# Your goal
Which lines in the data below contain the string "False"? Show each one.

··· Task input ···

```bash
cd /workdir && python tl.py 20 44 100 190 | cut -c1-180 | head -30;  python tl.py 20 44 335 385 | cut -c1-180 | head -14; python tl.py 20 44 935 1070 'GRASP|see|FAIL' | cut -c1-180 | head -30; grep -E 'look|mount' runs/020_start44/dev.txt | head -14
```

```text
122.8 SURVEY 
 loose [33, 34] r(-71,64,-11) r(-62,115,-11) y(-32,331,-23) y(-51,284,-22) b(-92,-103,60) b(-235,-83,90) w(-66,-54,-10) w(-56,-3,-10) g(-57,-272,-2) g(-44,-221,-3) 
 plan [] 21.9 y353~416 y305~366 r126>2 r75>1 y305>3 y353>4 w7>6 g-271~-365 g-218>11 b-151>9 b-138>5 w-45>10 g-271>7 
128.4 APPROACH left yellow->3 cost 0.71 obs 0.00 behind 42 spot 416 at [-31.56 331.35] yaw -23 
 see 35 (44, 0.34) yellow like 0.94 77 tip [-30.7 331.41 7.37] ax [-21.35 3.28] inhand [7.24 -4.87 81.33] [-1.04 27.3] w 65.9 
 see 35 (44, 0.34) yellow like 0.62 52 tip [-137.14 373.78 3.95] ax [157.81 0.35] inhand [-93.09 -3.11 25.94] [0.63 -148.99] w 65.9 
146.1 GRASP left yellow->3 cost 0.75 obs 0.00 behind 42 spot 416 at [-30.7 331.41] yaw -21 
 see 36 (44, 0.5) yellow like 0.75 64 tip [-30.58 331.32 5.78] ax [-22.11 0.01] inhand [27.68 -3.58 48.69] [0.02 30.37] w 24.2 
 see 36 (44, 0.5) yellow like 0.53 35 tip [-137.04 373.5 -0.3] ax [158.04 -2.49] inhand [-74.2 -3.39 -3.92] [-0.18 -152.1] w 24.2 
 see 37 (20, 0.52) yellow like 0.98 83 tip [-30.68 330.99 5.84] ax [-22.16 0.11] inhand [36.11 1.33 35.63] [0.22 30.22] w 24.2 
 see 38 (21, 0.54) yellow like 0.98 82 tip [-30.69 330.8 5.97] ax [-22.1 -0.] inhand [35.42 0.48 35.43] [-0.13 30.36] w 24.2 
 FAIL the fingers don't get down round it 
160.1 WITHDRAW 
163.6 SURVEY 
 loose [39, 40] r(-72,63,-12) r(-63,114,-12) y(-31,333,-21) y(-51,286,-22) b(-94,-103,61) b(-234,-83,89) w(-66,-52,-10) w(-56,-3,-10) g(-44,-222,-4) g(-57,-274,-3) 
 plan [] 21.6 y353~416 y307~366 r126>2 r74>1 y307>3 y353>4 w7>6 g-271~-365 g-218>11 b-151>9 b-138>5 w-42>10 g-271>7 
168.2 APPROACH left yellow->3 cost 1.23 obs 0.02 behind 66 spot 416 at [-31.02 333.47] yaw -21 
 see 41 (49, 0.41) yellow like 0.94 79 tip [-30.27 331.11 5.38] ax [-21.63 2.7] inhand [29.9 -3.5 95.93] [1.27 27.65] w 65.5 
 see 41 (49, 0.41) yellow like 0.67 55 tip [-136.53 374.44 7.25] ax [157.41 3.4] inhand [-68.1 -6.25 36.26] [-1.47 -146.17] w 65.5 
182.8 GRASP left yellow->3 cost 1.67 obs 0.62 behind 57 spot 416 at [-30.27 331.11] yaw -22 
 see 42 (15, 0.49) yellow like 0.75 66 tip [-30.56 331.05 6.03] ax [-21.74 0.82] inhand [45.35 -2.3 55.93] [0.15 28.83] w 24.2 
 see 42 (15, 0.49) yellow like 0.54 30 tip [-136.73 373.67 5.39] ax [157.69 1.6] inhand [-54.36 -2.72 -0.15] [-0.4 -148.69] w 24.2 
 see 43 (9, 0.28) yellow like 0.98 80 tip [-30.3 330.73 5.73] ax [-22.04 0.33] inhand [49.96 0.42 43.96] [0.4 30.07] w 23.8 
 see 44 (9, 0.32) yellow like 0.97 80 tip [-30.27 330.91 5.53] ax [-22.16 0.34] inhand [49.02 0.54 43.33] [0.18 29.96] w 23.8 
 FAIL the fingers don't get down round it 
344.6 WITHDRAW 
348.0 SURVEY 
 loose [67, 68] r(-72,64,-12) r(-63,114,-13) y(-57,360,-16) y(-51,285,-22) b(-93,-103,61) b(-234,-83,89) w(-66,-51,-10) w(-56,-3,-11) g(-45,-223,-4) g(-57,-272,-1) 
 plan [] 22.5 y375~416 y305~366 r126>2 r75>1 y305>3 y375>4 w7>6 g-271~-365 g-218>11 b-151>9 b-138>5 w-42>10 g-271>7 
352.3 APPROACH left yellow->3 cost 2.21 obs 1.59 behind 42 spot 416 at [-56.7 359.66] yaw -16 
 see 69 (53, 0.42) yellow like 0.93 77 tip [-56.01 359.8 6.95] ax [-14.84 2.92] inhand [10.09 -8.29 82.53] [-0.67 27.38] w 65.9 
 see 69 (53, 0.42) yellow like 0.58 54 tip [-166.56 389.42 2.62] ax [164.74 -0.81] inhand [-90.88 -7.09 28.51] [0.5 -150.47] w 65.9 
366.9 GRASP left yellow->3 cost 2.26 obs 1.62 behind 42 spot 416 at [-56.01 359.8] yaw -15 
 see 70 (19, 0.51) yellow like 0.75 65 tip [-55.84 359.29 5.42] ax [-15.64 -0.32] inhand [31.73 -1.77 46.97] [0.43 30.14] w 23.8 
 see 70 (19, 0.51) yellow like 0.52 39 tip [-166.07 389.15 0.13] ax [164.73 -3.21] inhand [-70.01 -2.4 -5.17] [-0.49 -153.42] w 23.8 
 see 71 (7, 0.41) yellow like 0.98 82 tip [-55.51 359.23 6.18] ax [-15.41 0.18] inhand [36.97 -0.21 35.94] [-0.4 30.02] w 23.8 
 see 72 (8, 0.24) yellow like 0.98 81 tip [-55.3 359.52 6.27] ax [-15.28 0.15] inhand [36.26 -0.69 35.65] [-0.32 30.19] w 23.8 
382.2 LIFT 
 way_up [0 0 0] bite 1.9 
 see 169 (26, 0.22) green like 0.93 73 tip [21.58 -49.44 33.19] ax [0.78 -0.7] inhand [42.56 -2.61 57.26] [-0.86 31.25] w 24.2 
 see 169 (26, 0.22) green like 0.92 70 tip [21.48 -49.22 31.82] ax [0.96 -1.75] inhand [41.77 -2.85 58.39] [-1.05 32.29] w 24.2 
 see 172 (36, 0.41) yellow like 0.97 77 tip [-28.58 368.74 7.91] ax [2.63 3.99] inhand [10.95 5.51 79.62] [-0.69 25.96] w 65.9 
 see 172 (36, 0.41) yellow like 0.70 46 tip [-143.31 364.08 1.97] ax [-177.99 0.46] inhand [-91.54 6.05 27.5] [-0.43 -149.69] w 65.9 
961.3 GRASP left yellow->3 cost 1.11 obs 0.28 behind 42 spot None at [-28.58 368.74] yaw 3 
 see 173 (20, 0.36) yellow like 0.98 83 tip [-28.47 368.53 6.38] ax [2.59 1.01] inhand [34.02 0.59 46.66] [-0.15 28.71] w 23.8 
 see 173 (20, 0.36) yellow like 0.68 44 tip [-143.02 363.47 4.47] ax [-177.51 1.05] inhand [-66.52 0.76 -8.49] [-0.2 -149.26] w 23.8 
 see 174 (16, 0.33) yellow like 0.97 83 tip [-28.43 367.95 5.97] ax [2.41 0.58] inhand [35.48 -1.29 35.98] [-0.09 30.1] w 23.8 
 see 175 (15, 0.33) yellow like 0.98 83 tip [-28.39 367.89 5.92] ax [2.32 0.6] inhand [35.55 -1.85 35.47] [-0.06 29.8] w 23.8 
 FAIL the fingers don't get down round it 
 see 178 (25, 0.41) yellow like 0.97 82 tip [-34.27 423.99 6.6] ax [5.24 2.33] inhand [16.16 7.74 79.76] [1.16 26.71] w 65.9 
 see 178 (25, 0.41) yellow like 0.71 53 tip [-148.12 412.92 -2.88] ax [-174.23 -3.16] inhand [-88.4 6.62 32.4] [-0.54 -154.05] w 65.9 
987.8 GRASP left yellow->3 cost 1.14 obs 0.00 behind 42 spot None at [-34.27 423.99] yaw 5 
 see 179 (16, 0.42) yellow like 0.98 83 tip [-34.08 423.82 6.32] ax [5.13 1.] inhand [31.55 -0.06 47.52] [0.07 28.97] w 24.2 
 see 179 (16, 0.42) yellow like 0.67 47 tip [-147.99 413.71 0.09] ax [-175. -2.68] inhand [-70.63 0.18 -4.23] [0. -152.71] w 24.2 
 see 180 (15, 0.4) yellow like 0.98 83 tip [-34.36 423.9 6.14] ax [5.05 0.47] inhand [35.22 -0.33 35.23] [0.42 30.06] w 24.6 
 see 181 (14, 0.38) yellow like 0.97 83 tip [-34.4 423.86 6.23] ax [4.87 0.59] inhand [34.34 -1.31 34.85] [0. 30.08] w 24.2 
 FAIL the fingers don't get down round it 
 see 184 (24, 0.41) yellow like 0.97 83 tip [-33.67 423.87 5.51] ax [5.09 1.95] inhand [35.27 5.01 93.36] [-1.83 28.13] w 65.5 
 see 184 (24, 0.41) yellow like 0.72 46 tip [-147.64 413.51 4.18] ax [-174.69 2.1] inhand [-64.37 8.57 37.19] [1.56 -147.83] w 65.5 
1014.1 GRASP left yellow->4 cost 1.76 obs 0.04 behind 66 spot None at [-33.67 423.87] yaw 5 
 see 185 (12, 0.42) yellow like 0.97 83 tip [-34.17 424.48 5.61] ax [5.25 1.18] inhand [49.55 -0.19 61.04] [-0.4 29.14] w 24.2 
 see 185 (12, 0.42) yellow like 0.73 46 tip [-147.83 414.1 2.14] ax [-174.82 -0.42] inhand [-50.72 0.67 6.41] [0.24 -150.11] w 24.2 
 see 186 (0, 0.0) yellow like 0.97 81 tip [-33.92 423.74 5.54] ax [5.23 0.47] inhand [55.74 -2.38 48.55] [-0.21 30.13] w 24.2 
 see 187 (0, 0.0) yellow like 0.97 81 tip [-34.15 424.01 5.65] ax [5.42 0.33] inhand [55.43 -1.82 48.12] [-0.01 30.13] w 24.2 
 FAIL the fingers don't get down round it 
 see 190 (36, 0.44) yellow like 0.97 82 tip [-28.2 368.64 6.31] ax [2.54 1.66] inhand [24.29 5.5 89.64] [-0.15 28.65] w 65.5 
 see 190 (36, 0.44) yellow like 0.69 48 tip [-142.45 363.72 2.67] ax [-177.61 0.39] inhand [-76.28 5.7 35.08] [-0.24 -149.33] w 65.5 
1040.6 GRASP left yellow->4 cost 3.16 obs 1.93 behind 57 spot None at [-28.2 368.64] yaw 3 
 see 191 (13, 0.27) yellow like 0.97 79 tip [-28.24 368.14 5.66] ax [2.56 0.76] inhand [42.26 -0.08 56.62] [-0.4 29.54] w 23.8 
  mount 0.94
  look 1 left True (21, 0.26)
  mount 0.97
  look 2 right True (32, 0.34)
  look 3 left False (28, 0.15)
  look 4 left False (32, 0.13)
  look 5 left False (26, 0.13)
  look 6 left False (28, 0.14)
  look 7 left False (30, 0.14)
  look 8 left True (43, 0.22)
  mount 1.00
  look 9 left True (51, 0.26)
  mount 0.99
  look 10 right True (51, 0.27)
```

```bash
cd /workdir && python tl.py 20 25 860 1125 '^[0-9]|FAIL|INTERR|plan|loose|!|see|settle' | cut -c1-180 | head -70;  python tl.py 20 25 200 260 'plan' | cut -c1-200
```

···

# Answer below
  look 3 left False (28, 0.15)
  look 4 left False (32, 0.13)
  look 5 left False (26, 0.13)
  look 6 left False (28, 0.14)
  look 7 left False (30, 0.14)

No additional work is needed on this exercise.